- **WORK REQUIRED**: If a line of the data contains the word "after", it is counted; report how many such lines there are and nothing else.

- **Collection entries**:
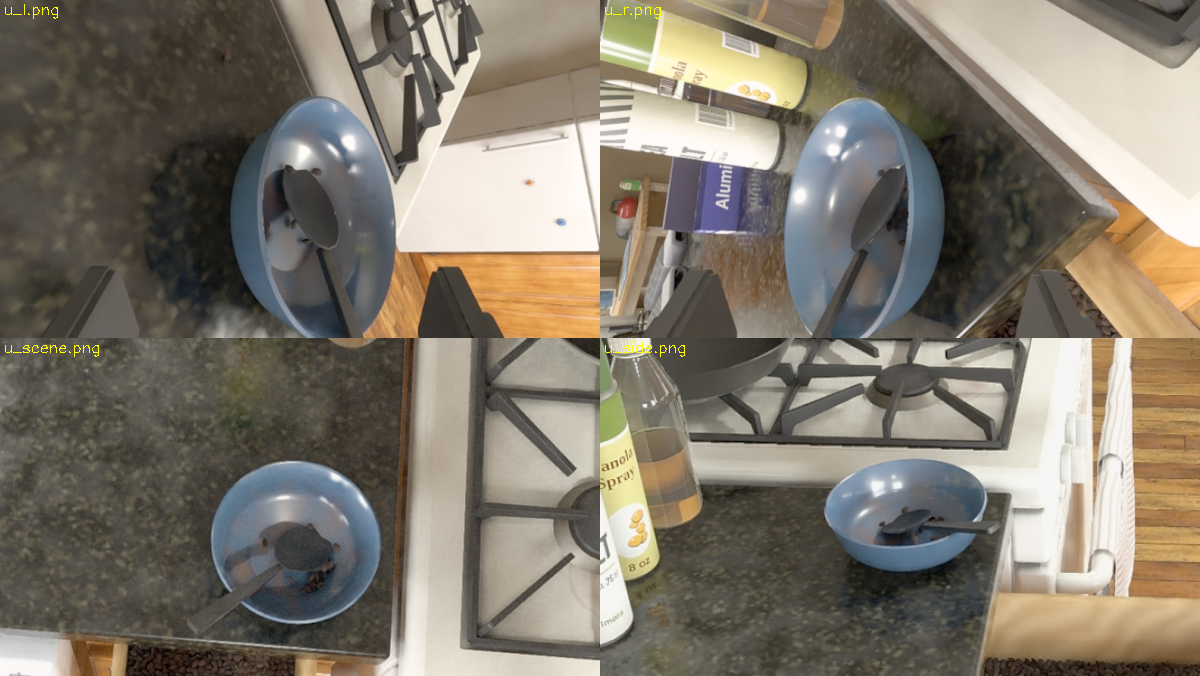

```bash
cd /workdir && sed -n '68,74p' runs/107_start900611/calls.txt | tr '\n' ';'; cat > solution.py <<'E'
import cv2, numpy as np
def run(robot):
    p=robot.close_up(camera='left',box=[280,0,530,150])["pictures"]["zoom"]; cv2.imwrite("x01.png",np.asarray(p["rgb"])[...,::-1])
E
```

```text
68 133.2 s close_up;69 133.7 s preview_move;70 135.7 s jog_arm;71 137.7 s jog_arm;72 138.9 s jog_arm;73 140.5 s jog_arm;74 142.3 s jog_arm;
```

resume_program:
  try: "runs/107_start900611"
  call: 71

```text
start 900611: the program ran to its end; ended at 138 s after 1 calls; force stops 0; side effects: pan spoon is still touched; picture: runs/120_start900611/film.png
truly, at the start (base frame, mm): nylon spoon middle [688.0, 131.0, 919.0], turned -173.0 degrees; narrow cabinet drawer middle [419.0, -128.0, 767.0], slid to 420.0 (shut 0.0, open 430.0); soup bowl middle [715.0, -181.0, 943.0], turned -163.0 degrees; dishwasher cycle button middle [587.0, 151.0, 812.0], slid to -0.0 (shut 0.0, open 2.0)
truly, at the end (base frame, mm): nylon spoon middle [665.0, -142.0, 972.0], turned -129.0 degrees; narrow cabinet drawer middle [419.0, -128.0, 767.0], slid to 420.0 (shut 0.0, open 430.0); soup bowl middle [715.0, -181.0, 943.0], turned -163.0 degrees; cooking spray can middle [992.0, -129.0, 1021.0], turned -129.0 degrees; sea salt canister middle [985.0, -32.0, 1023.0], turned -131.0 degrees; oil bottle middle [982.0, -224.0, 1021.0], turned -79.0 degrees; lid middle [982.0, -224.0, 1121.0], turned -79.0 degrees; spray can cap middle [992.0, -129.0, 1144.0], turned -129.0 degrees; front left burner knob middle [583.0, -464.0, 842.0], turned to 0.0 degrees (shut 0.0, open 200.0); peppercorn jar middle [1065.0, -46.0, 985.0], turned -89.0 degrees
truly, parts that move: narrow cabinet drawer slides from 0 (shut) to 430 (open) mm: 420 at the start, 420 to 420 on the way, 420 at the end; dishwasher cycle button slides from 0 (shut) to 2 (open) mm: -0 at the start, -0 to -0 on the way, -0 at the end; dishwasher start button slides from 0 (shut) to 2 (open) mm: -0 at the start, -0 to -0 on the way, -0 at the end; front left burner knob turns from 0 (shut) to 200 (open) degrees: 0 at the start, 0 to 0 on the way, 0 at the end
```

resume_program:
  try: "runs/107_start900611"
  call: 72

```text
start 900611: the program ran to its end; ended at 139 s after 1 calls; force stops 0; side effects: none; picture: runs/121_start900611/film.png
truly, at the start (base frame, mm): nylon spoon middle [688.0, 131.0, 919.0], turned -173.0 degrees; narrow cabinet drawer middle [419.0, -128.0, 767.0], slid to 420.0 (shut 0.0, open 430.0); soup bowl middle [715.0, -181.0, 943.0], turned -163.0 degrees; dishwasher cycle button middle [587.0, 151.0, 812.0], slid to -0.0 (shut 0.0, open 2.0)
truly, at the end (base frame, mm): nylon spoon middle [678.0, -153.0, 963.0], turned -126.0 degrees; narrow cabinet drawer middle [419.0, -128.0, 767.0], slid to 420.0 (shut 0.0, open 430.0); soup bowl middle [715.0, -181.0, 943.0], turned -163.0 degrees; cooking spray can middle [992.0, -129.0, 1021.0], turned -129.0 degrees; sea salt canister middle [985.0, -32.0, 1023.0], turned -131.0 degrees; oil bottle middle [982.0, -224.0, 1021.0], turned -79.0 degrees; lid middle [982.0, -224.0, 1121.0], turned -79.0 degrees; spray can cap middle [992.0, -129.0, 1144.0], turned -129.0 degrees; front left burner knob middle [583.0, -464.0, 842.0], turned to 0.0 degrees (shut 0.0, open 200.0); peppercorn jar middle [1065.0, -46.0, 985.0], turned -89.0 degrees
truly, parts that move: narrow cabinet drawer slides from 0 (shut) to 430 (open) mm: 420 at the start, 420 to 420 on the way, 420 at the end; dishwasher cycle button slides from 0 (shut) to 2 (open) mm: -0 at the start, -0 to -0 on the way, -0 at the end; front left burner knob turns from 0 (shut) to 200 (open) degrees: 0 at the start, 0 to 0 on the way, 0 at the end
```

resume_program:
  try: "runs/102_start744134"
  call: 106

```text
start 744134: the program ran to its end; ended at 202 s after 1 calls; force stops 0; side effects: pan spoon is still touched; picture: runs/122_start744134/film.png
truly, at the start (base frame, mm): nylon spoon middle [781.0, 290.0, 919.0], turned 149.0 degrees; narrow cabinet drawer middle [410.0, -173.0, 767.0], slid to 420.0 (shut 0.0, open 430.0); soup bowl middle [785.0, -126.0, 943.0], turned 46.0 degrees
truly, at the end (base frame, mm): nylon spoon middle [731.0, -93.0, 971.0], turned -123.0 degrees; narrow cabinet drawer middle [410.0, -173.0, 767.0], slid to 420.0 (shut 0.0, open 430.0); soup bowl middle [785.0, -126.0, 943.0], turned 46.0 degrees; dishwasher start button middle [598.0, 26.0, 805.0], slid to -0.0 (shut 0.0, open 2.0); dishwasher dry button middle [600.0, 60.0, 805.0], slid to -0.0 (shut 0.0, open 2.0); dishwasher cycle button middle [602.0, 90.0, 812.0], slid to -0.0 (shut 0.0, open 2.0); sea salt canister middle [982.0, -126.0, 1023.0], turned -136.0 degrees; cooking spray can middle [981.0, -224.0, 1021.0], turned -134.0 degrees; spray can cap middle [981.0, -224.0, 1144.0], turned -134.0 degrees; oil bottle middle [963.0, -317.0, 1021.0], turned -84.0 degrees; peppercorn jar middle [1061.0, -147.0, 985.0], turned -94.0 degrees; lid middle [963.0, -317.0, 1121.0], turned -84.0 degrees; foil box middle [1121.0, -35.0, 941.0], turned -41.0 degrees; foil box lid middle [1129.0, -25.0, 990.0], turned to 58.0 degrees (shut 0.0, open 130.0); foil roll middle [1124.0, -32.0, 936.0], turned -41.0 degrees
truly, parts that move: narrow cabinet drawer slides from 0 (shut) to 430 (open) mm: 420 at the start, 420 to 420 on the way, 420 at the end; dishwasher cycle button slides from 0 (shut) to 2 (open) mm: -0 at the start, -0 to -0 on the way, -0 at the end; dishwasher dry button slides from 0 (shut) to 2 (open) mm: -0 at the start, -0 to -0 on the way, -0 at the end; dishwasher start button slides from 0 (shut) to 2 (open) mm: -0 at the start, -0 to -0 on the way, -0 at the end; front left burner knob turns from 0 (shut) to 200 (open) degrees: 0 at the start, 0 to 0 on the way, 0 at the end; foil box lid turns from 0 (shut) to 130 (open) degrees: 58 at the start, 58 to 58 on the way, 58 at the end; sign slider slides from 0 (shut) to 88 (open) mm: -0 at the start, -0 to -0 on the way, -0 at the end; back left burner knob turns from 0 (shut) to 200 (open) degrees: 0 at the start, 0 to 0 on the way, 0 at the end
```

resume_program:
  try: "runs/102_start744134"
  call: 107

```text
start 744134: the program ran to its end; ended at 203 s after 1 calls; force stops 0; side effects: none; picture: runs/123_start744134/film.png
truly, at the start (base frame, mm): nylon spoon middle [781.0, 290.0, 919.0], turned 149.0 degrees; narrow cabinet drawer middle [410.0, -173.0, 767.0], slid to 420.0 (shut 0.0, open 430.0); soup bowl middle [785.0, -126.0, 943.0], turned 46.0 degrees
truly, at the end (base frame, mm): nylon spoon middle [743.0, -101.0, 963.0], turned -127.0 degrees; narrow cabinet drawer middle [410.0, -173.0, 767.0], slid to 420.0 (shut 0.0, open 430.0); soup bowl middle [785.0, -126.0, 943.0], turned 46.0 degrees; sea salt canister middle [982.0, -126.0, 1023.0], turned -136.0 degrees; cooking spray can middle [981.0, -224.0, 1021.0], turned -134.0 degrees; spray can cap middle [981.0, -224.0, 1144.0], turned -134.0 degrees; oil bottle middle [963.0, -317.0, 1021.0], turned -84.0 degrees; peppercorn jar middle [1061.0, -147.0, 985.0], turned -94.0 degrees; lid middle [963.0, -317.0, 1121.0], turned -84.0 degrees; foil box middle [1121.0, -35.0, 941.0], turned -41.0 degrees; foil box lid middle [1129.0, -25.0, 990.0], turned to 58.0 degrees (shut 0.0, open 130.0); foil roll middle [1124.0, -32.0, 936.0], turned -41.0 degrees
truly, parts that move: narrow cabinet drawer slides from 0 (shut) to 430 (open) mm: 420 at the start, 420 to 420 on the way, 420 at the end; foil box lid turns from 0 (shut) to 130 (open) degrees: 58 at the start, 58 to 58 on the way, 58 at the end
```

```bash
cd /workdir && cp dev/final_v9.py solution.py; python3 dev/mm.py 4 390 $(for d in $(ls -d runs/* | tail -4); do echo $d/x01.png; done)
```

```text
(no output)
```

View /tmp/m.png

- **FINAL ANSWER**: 4